Visualization of movements
How can we make the movements of machine elements visible? The simplest way is by using a stroboscope: illuminate every other (or every third, fourth) movement! Since our eyes can only recognize objects at the moment of a strong flash, it appears as if the process is happening at 25 Hz instead of 50 Hz or even at 12.5 Hz. This way, the adequately large amplitude - but otherwise invisible due to speed - movements become visible. (Of course, only if we tune our stroboscope to a frequency different from the one being examined, as otherwise we see a still image.) The method has several disadvantages: * unfortunately, we still cannot see small, a few tens of micrometer movements * only a limited area can be illuminated and analyzed * the evaluation of what is seen is quite subjective, and data is stored only in memory. Better results than with the stroboscope method can be achieved by utilizing the capabilities of modern vibration measuring instruments and computer technology, as we also aim to observe vibrations here. Our first task is to create a model of the machine structure to be examined, which includes every structural node. When creating the model, keep in mind to include only as many measurement points as absolutely necessary to detect the examined or assumed problem - as measurements need to be taken at these points. The model shows a machine element mounted on a plate (such as a base plate and bearing housing). Next comes the data collection tailored to our model: the spatial (x, y, and z directions) vibrations (movements) must be measured at each node. Since we want to compare (or display together) the movements of multiple points, it is obvious that not only the amplitude of the movements, but also their relative timing (phase) is important information. Below, we review the possible measurement methods.
Measurement methods
Amplitude-phase measurement with triggering Since we are mainly interested in displacements related to machine rotation, we can take the rotation frequency of the machine's main shaft as the basis for time comparison. For this, all measurements must be started with the rotation speed sensor signal (one pulse per revolution), in other words, triggered (synchronized with the rotation speed), and then process the detected vibration signal: determine the amplitude and phase angle of the rotation frequency, or some multiple component. As a result of our measurements, we have three (for each spatial direction) vibration amplitude values and phase data per structural node. Together, these data describe the spatial movement performed by the examined measurement point (at a given frequency). If we are interested in movements at a different frequency (rotation frequency multiple), the measurements must be repeated at each point at the respective frequency. The advantage of the method is that it does not require a complex instrument for measurements and can be carried out relatively quickly. However, the downside is that we obtain data only at one (rotation frequency-dependent) or, depending on the instrument's capabilities, two to three distinguished (rotation frequency multiples) frequencies, and it is essential that a triggerable signal is present on the rotating part. Reference signal (two-sensor) method We work with two vibration sensors, one of which is considered a reference and is not moved from its position during the measurement. The other sensor is successively placed in the specified directions of the individual measurement points. During the measurement, we record the phase and amplitude spectrum of the vibrations. Thus, the temporal comparison of the signals is not based on the rotation axis trigger signal but on the vibrations measured by the reference sensor. The advantage of the reference signal method over the trigger pulse measurement is:
As a disadvantage of the method, the increased equipment requirement can be mentioned.

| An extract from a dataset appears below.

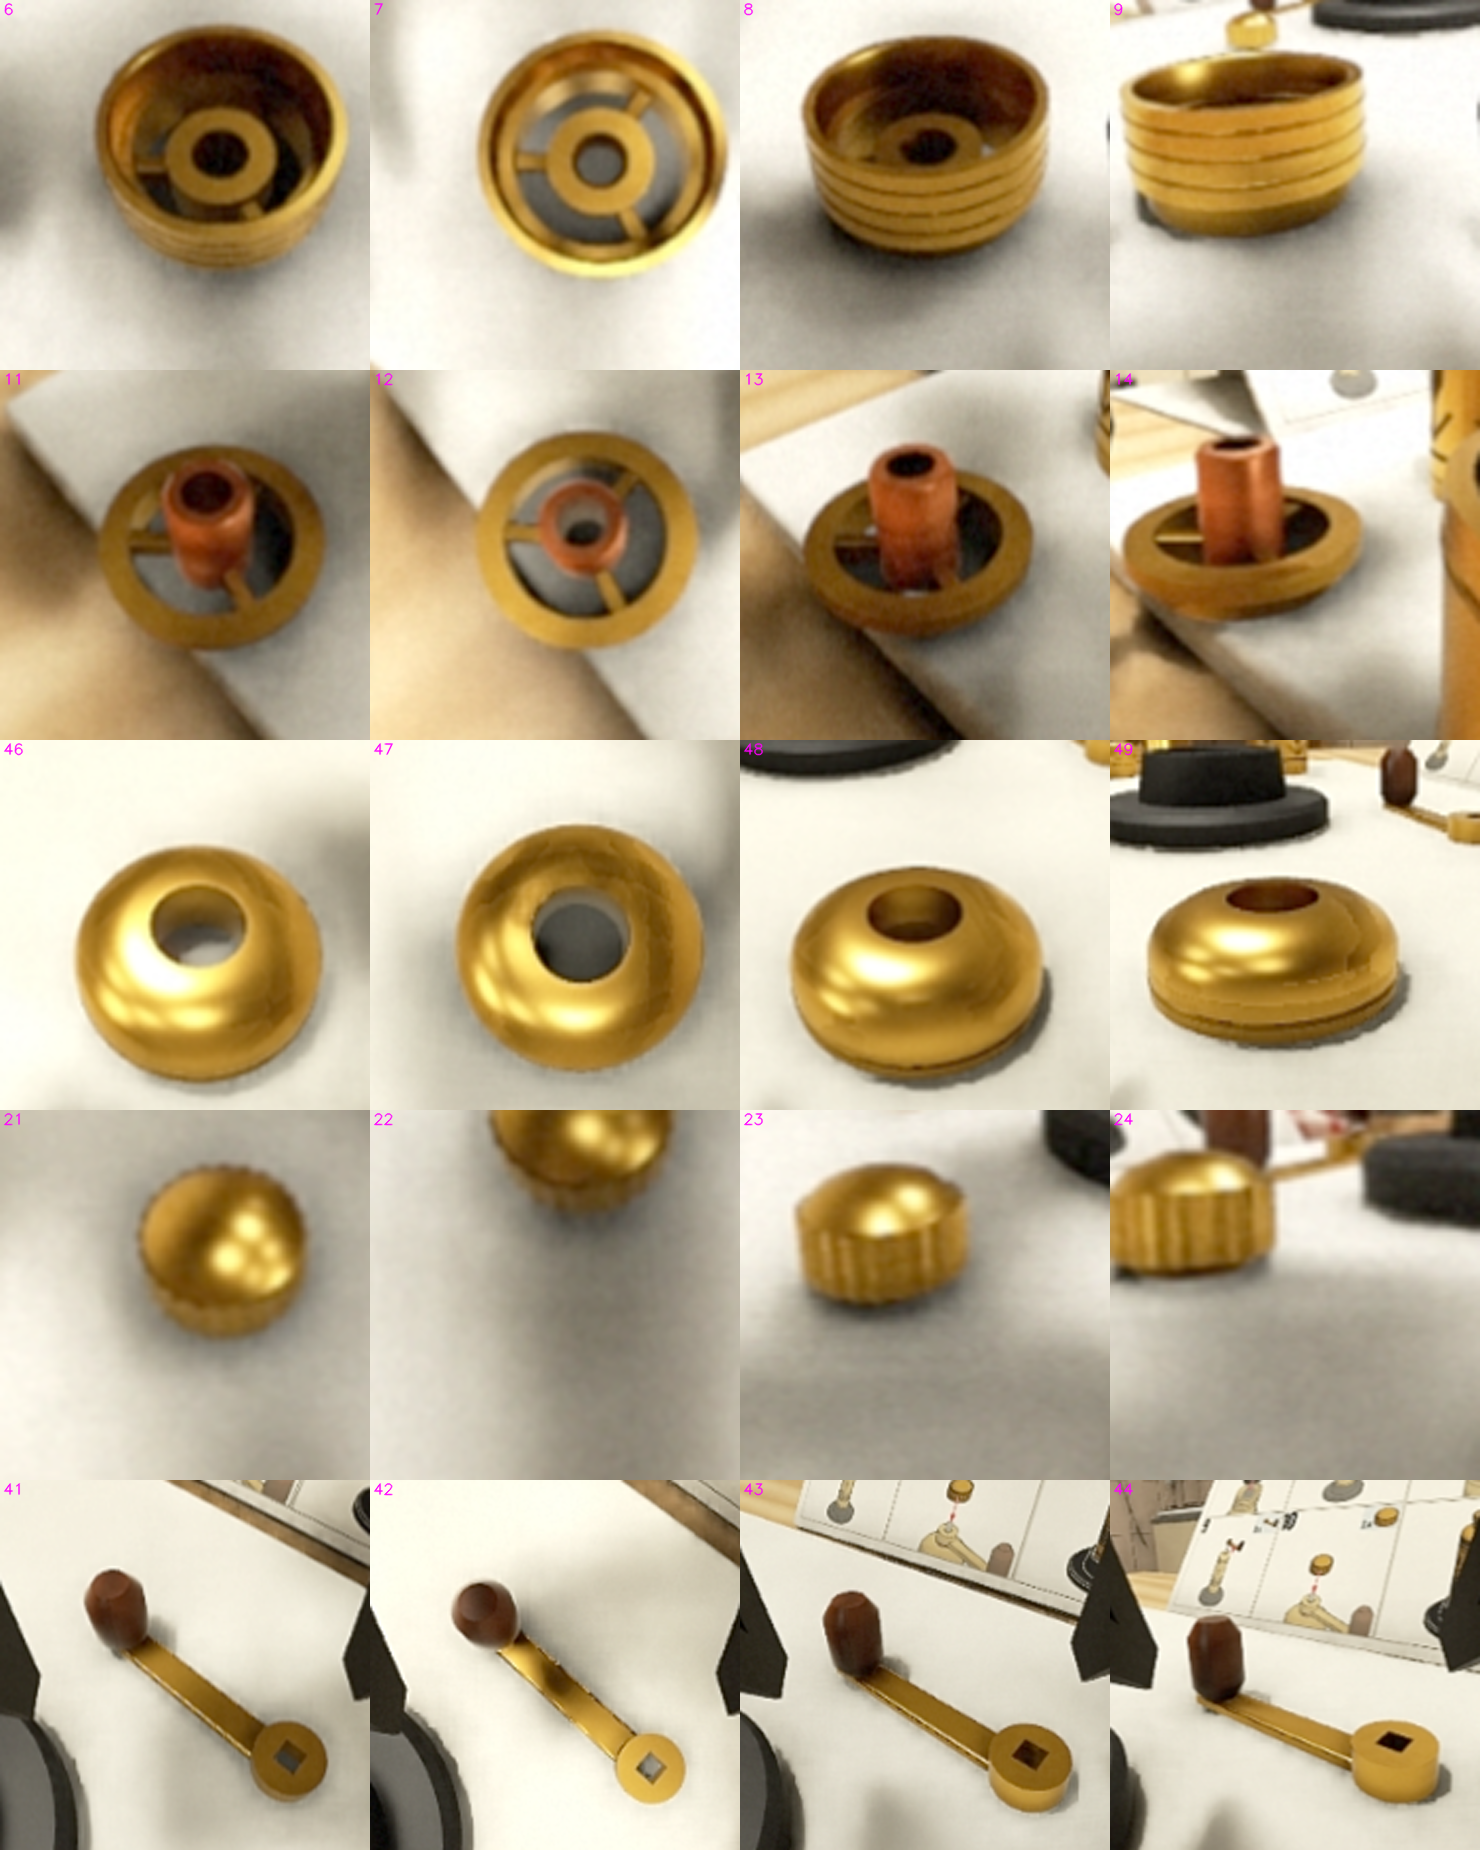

It is common practice to conduct our measurements while the machine under examination is in operation, as we are usually interested in the root causes of significant machine and structural vibrations. Therefore, regardless of the measurement method used, we must consider the physical limitations of the procedure. Perhaps the most important is the time due to the number of channels (measurement points) that can be measured simultaneously. In most cases, we conduct measurements with one or two sensors (on one or two channels), which means that we only obtain comparable data if there are constant vibrations present over time - at least during the measurement period. This is a significant limitation because with hundreds of measurement points, the required time can be hours, so long-term stability (consistent operating conditions) is essential. If this cannot be ensured, it is easy to imagine that variable amplitude and phase relationships may lead to incorrect results.If there is an opportunity or need, the operational vibrations of the machine structure under examination can be replaced by an exciter machine, which generates vibrations continuously with the force and frequency determined by us - usually within certain adjustable limits. In this case, of course, we do not have to worry that the amplitude and phase of the vibrations are not constant.
Modeling, evaluation
Evaluation follows the collection of measurement data. By persistently analyzing the results (comparisons, coherence checks, etc.), any potential faults in the examined structure can be identified, but the possibility of error - especially with large datasets - is quite high, as the fault may not necessarily be prominently displayed. To speed up the analysis and minimize errors, computer-based motion animation based on graphical representation is used. During the animation, the machine structure's motion at a particular frequency is depicted with exaggerated amplitudes - but phase-correctly - and greatly slowed down. A well-designed 3D (three-dimensional, spatial) model - and of course flawlessly executed measurements - can reveal a multitude of machine and machine structural faults. The looseness between individual machine elements is the easiest to detect. The lack of coordinated movement can lead to serious vibrations and other consequences if the machine elements should rigidly connect to each other. The most frequently checked connections are the mounting points of the bearing-bearing housing-base plate-base system, as well as the entire interconnected support and building structures. Looseness is very easily detected in the animation diagram, as there is a significant amplitude and phase difference in the motion of adjacent (connected) machine elements. The phases of the motion of a machine element incorrectly fixed to the base plate are visible in the diagram.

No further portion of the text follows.